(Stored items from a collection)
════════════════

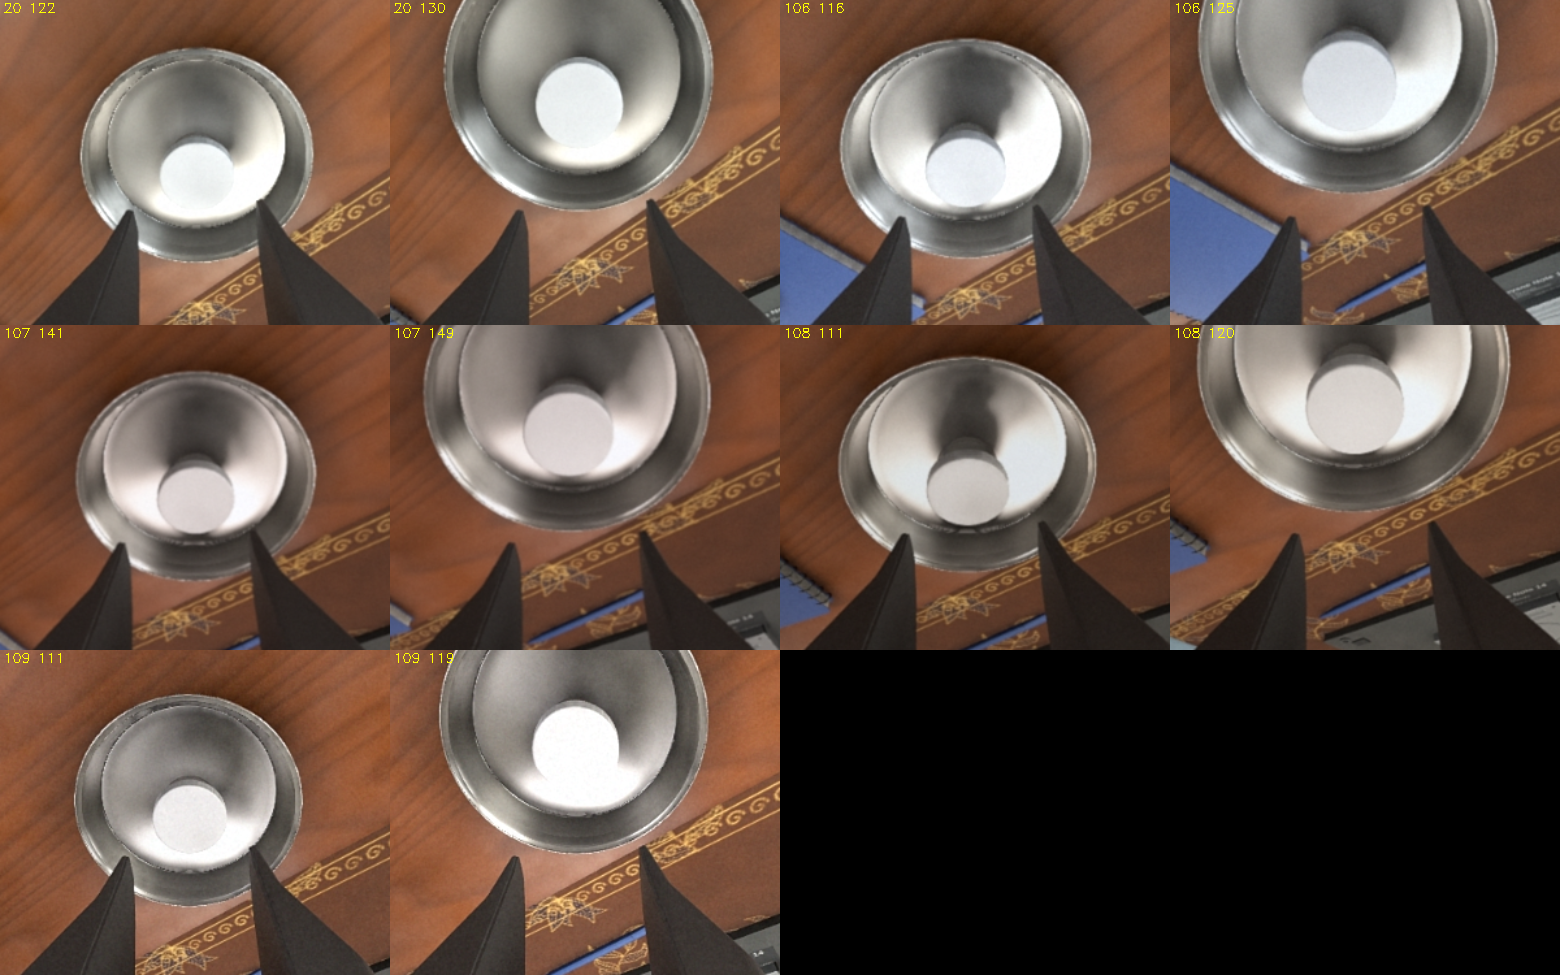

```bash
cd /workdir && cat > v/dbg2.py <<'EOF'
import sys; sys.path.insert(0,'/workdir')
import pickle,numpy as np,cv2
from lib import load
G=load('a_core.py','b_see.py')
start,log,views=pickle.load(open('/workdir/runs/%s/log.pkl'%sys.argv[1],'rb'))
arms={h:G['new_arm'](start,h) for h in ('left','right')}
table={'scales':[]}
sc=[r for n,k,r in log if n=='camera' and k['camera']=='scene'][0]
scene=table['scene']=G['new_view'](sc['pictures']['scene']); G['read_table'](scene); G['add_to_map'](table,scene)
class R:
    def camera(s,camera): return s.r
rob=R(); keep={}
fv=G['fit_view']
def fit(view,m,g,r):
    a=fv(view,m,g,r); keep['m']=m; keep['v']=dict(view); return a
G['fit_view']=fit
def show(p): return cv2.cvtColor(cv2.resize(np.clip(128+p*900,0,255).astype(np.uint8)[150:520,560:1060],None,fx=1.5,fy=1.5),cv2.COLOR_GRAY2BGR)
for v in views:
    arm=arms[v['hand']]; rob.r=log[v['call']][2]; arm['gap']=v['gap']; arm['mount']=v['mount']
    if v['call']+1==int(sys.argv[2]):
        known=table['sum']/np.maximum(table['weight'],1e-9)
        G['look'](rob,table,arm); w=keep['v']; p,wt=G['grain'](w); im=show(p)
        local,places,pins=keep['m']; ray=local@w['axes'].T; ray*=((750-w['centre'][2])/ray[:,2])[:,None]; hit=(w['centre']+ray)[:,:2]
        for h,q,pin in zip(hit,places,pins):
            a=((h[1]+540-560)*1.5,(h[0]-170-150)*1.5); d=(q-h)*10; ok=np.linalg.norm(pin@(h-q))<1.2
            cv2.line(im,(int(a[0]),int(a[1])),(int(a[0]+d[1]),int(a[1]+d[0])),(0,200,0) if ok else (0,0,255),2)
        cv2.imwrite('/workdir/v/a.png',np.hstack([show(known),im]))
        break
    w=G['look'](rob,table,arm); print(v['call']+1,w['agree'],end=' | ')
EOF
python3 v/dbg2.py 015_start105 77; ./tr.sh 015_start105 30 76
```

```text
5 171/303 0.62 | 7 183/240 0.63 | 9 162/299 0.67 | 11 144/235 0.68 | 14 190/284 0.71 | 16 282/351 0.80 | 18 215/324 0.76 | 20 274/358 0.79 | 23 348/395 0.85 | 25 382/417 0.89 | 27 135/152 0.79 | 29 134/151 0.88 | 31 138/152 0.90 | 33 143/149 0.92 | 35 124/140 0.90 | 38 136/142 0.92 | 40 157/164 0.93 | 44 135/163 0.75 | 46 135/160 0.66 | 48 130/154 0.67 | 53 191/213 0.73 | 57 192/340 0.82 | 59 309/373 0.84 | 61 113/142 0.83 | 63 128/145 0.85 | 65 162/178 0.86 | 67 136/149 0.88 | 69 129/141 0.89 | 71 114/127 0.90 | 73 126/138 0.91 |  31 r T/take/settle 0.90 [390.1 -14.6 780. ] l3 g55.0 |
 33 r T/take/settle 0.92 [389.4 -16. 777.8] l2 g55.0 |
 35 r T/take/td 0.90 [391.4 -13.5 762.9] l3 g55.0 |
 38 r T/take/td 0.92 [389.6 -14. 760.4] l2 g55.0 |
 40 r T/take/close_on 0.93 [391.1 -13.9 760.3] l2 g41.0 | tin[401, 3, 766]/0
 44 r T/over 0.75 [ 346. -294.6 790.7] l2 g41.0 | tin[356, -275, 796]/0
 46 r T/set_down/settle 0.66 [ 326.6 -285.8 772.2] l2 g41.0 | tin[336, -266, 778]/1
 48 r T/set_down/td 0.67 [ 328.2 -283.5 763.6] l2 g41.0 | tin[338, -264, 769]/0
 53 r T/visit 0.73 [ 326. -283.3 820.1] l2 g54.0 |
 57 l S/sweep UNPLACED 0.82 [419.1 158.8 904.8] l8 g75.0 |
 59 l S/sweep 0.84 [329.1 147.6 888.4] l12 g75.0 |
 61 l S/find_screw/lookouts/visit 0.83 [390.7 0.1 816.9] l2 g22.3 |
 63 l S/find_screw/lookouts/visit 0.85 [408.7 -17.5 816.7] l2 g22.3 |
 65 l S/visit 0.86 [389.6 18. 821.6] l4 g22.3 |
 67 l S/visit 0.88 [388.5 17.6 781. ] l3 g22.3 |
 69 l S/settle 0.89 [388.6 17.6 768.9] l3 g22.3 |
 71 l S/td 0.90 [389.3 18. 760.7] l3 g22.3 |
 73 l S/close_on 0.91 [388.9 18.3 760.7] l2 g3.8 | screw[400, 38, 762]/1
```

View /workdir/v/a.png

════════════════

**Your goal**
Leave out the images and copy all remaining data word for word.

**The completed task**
```bash
cd /workdir && cat > v/dbg2.py <<'EOF'
import sys; sys.path.insert(0,'/workdir')
import pickle,numpy as np,cv2
from lib import load
G=load('a_core.py','b_see.py')
start,log,views=pickle.load(open('/workdir/runs/%s/log.pkl'%sys.argv[1],'rb'))
arms={h:G['new_arm'](start,h) for h in ('left','right')}
table={'scales':[]}
sc=[r for n,k,r in log if n=='camera' and k['camera']=='scene'][0]
scene=table['scene']=G['new_view'](sc['pictures']['scene']); G['read_table'](scene); G['add_to_map'](table,scene)
class R:
    def camera(s,camera): return s.r
rob=R(); keep={}
fv=G['fit_view']
def fit(view,m,g,r):
    a=fv(view,m,g,r); keep['m']=m; keep['v']=dict(view); return a
G['fit_view']=fit
def show(p): return cv2.cvtColor(cv2.resize(np.clip(128+p*900,0,255).astype(np.uint8)[150:520,560:1060],None,fx=1.5,fy=1.5),cv2.COLOR_GRAY2BGR)
for v in views:
    arm=arms[v['hand']]; rob.r=log[v['call']][2]; arm['gap']=v['gap']; arm['mount']=v['mount']
    if v['call']+1==int(sys.argv[2]):
        known=table['sum']/np.maximum(table['weight'],1e-9)
        G['look'](rob,table,arm); w=keep['v']; p,wt=G['grain'](w); im=show(p)
        local,places,pins=keep['m']; ray=local@w['axes'].T; ray*=((750-w['centre'][2])/ray[:,2])[:,None]; hit=(w['centre']+ray)[:,:2]
        for h,q,pin in zip(hit,places,pins):
            a=((h[1]+540-560)*1.5,(h[0]-170-150)*1.5); d=(q-h)*10; ok=np.linalg.norm(pin@(h-q))<1.2
            cv2.line(im,(int(a[0]),int(a[1])),(int(a[0]+d[1]),int(a[1]+d[0])),(0,200,0) if ok else (0,0,255),2)
        cv2.imwrite('/workdir/v/a.png',np.hstack([show(known),im]))
        break
    w=G['look'](rob,table,arm); print(v['call']+1,w['agree'],end=' | ')
EOF
python3 v/dbg2.py 015_start105 77; ./tr.sh 015_start105 30 76
```

```text
5 171/303 0.62 | 7 183/240 0.63 | 9 162/299 0.67 | 11 144/235 0.68 | 14 190/284 0.71 | 16 282/351 0.80 | 18 215/324 0.76 | 20 274/358 0.79 | 23 348/395 0.85 | 25 382/417 0.89 | 27 135/152 0.79 | 29 134/151 0.88 | 31 138/152 0.90 | 33 143/149 0.92 | 35 124/140 0.90 | 38 136/142 0.92 | 40 157/164 0.93 | 44 135/163 0.75 | 46 135/160 0.66 | 48 130/154 0.67 | 53 191/213 0.73 | 57 192/340 0.82 | 59 309/373 0.84 | 61 113/142 0.83 | 63 128/145 0.85 | 65 162/178 0.86 | 67 136/149 0.88 | 69 129/141 0.89 | 71 114/127 0.90 | 73 126/138 0.91 |  31 r T/take/settle 0.90 [390.1 -14.6 780. ] l3 g55.0 |
 33 r T/take/settle 0.92 [389.4 -16. 777.8] l2 g55.0 |
 35 r T/take/td 0.90 [391.4 -13.5 762.9] l3 g55.0 |
 38 r T/take/td 0.92 [389.6 -14. 760.4] l2 g55.0 |
 40 r T/take/close_on 0.93 [391.1 -13.9 760.3] l2 g41.0 | tin[401, 3, 766]/0
 44 r T/over 0.75 [ 346. -294.6 790.7] l2 g41.0 | tin[356, -275, 796]/0
 46 r T/set_down/settle 0.66 [ 326.6 -285.8 772.2] l2 g41.0 | tin[336, -266, 778]/1
 48 r T/set_down/td 0.67 [ 328.2 -283.5 763.6] l2 g41.0 | tin[338, -264, 769]/0
 53 r T/visit 0.73 [ 326. -283.3 820.1] l2 g54.0 |
 57 l S/sweep UNPLACED 0.82 [419.1 158.8 904.8] l8 g75.0 |
 59 l S/sweep 0.84 [329.1 147.6 888.4] l12 g75.0 |
 61 l S/find_screw/lookouts/visit 0.83 [390.7 0.1 816.9] l2 g22.3 |
 63 l S/find_screw/lookouts/visit 0.85 [408.7 -17.5 816.7] l2 g22.3 |
 65 l S/visit 0.86 [389.6 18. 821.6] l4 g22.3 |
 67 l S/visit 0.88 [388.5 17.6 781. ] l3 g22.3 |
 69 l S/settle 0.89 [388.6 17.6 768.9] l3 g22.3 |
 71 l S/td 0.90 [389.3 18. 760.7] l3 g22.3 |
 73 l S/close_on 0.91 [388.9 18.3 760.7] l2 g3.8 | screw[400, 38, 762]/1
```

View /workdir/v/a.png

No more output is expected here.